Un Eroe, la recensione
L’eroe del titolo è Rahim (Amir Jadidi), un uomo che ha preso un congedo per passare qualche giorno fuori dal carcere, in cui sta scontando una pena di tre anni a causa di un debito che non può pagare. Ad attenderlo fuori c’è Farkhondeh (Sahar Goldoost), la sua nuova compagna, che giusto qualche tempo prima aveva trovato una borsa contente dell’oro. Oro che Rahim ha intenzione di utilizzare per pagare parzialmente il suo debito con l’ex suocero. Dopo che questo tentativo si rivela fallimentare, l’uomo decide di pubblicare un annuncio per restituire la borsa e il suo prezioso contenuto. Così una donna si presenta come legittima proprietaria e, profondamente grata, si riprende quanto da lei perso.

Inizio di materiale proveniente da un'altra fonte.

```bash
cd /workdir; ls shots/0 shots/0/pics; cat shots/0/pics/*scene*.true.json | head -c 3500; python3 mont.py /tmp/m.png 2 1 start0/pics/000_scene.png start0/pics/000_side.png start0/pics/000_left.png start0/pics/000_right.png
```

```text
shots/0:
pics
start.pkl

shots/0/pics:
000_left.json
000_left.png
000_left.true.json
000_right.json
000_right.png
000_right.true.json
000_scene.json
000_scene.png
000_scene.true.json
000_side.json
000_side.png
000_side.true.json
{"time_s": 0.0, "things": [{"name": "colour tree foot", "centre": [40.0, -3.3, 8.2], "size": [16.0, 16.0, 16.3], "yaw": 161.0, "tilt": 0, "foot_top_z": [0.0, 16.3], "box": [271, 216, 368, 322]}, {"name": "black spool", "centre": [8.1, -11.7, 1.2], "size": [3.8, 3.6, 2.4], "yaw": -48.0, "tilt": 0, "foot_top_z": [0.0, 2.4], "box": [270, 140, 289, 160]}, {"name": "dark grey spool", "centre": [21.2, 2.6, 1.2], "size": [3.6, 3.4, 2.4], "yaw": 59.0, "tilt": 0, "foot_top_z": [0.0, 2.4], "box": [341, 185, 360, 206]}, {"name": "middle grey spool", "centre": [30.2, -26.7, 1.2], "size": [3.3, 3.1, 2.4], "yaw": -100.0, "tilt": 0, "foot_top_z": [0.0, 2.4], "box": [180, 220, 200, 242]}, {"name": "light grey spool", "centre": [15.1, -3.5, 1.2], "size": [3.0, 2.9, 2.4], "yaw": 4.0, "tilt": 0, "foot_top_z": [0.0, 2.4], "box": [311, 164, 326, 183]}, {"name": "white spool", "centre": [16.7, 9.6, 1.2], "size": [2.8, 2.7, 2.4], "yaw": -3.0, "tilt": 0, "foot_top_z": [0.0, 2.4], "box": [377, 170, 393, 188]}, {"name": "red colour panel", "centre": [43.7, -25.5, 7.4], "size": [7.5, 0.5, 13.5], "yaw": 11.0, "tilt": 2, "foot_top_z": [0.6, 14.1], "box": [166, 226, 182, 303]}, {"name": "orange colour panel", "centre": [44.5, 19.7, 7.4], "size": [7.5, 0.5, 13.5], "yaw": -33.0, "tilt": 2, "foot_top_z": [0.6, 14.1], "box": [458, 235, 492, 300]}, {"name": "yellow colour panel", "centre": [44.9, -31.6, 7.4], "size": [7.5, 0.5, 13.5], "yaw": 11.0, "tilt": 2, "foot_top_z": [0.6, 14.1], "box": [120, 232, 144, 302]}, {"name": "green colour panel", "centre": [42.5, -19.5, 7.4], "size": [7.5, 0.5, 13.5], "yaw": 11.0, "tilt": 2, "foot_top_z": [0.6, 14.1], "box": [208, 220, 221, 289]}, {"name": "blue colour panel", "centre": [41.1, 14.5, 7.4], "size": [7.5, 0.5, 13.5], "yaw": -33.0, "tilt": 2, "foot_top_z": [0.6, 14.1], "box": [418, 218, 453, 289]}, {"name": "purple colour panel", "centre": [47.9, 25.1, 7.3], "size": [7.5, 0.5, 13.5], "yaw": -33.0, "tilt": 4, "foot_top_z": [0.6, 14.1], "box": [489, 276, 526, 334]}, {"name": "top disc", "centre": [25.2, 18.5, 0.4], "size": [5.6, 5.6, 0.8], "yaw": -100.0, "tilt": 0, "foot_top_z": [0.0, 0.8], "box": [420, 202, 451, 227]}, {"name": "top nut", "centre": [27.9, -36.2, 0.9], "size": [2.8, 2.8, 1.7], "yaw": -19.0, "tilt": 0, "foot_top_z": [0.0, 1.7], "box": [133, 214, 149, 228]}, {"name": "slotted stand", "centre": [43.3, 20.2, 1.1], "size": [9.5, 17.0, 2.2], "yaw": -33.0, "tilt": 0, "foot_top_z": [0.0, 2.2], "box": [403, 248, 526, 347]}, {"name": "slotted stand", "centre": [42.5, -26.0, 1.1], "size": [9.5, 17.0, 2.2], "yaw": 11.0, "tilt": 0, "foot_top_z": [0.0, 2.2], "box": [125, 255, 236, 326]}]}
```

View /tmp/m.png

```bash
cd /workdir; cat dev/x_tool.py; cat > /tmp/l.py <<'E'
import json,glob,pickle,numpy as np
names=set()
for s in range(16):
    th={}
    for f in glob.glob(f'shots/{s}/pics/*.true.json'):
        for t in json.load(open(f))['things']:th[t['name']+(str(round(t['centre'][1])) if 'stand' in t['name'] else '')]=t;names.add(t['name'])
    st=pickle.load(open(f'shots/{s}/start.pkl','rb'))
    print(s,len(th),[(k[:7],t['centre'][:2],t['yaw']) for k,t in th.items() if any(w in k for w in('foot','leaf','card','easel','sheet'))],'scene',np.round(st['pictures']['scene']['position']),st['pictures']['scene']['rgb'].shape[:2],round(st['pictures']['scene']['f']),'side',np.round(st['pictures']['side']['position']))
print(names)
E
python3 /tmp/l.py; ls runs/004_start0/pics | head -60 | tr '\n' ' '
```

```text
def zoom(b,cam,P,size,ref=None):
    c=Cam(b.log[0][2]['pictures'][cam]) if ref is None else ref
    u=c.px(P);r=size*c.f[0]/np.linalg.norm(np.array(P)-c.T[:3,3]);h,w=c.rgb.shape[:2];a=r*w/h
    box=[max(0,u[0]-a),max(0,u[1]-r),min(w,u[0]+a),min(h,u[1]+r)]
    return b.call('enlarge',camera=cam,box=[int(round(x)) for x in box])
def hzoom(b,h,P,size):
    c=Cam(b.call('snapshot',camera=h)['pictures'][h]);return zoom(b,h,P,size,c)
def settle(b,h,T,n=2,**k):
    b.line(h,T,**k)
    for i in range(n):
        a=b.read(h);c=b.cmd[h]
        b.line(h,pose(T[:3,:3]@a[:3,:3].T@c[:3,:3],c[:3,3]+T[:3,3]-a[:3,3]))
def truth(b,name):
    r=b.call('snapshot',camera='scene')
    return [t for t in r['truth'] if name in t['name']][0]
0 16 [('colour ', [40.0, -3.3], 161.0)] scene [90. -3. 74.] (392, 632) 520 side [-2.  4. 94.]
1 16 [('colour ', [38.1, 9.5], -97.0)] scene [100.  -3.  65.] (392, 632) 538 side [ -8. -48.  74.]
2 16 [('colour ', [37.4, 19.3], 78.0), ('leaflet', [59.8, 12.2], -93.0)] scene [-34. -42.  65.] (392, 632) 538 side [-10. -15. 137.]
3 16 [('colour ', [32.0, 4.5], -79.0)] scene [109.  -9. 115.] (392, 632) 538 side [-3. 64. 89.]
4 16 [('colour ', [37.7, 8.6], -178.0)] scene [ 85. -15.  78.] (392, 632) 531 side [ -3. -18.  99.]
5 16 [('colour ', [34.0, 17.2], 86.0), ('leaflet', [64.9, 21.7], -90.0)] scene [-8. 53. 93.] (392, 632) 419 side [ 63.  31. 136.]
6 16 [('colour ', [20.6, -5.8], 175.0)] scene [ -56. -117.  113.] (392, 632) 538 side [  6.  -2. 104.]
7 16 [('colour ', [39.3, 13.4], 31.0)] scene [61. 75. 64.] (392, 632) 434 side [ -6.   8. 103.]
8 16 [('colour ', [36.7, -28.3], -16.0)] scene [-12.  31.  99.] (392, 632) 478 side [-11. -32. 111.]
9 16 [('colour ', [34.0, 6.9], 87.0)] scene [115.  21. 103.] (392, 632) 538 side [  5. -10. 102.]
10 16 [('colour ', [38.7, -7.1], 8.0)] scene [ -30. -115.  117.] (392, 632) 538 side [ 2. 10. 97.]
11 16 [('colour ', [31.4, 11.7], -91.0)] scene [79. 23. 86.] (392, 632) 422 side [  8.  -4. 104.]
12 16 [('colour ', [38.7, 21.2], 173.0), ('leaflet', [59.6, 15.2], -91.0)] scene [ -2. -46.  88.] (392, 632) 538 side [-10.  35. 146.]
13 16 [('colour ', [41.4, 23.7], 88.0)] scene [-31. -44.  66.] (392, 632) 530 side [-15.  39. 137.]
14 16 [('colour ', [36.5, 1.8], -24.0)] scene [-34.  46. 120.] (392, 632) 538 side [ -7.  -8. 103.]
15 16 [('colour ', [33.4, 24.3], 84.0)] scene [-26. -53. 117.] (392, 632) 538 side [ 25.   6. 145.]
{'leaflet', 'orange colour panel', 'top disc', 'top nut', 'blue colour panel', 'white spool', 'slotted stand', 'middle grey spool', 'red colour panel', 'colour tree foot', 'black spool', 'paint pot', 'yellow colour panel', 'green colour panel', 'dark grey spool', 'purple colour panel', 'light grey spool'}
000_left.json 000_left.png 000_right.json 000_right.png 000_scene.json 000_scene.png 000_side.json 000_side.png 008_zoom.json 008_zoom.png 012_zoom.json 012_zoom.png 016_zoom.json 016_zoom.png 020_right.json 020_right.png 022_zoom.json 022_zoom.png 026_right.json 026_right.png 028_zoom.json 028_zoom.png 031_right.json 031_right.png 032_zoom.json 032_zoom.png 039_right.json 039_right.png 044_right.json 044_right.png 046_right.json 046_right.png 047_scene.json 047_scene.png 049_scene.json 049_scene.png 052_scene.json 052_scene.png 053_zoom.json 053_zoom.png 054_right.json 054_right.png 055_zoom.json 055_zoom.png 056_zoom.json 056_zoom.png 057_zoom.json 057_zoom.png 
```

Da questo momento in poi vediamo Rahim additato come eroe, un esempio di cittadino virtuoso, la punta di diamante per la polizia penitenziaria, che sta cercando di mettere a tacere le notizie di un suicidio avvenuto in cella. Così Rahim diventa oggetto di interviste, va in televisione, viene persino organizzata una raccolta fondi per sanare il suo debito e farlo tornare ad essere un uomo libero, così da prendersi cura del proprio figlio balbuziente. Ma con la notorietà arriva anche il sospetto. Ogni tentativo di Rahim di (ri)pulire il proprio nome e il proprio onore finisce con l’affossarlo sempre di più. Alla fine del film è chiaro che Rahim non è un eroe, ma riesce ad incarnarne la rapidissima ascesa e la poi bruciante caduta.
Asghar Farhadi, due volte premio Oscar, come sempre, sceglie di raccontare personaggi che rimangono in perenne bilico tra giusto e sbagliato. Sono personaggi riccamente sfaccettati, grazie ai quali si riesce a ragionare su sé stessi. La domanda che mi è sorta a fine film è: se fossi stata io in quella situazione, cosa avrei fatto?
Come in Una separazione, anche in Un eroe i personaggi sono alle prese con dilemmi etici, incastrati in una cornice, che è quella iraniana, che ci sembra stranamente vicina. Qua, interessante aggiunta, è la riflessione sul fenomeno e lo strapotere dei social network, croce e delizia di ognuno, che hanno la possibilità di creare e distruggere idoli.
Rahid, protagonista scritto benissimo, finisce con lo screditare sé stesso con le proprie mezze verità, rimanendo invischiato nel suo cieco desiderio di onore e vagando disperatamente per le strade della sua città, lasciandosi dietro una matassa ingarbugliata di bugie e verità. Alcune volte sembra un bambino confuso e smarrito, altre inveisce rabbiosamente contro gli altri.
L’unica vera vittima è il figlio del protagonista, che vorrebbe solo riavere il padre con sé, ma che viene costantemente utilizzato e sfruttato affinché ognuno raggiunga i propri obiettivi.
Come spettatori siamo soggetti ad una montagna russa continua di emozioni, e Asghar Farhadi ci rende chiaro che nessuno è innocente e nessuno colpevole fino in fondo. Sono (e siamo) tutti soggetti agli avvenimenti e i colpi di scena, sapientemente dosati, ci rendono consapevoli della fragilità degli uomini che abbiamo davanti.
Un eroe è stato premiato al Festival di Cannes con il gran premio della giuria ed è il candidato agli Oscar per l’Iran, dove è già entrato nella shortlist annunciata a dicembre. Il film è distribuito in Italia dal 3 gennaio da Lucky Red.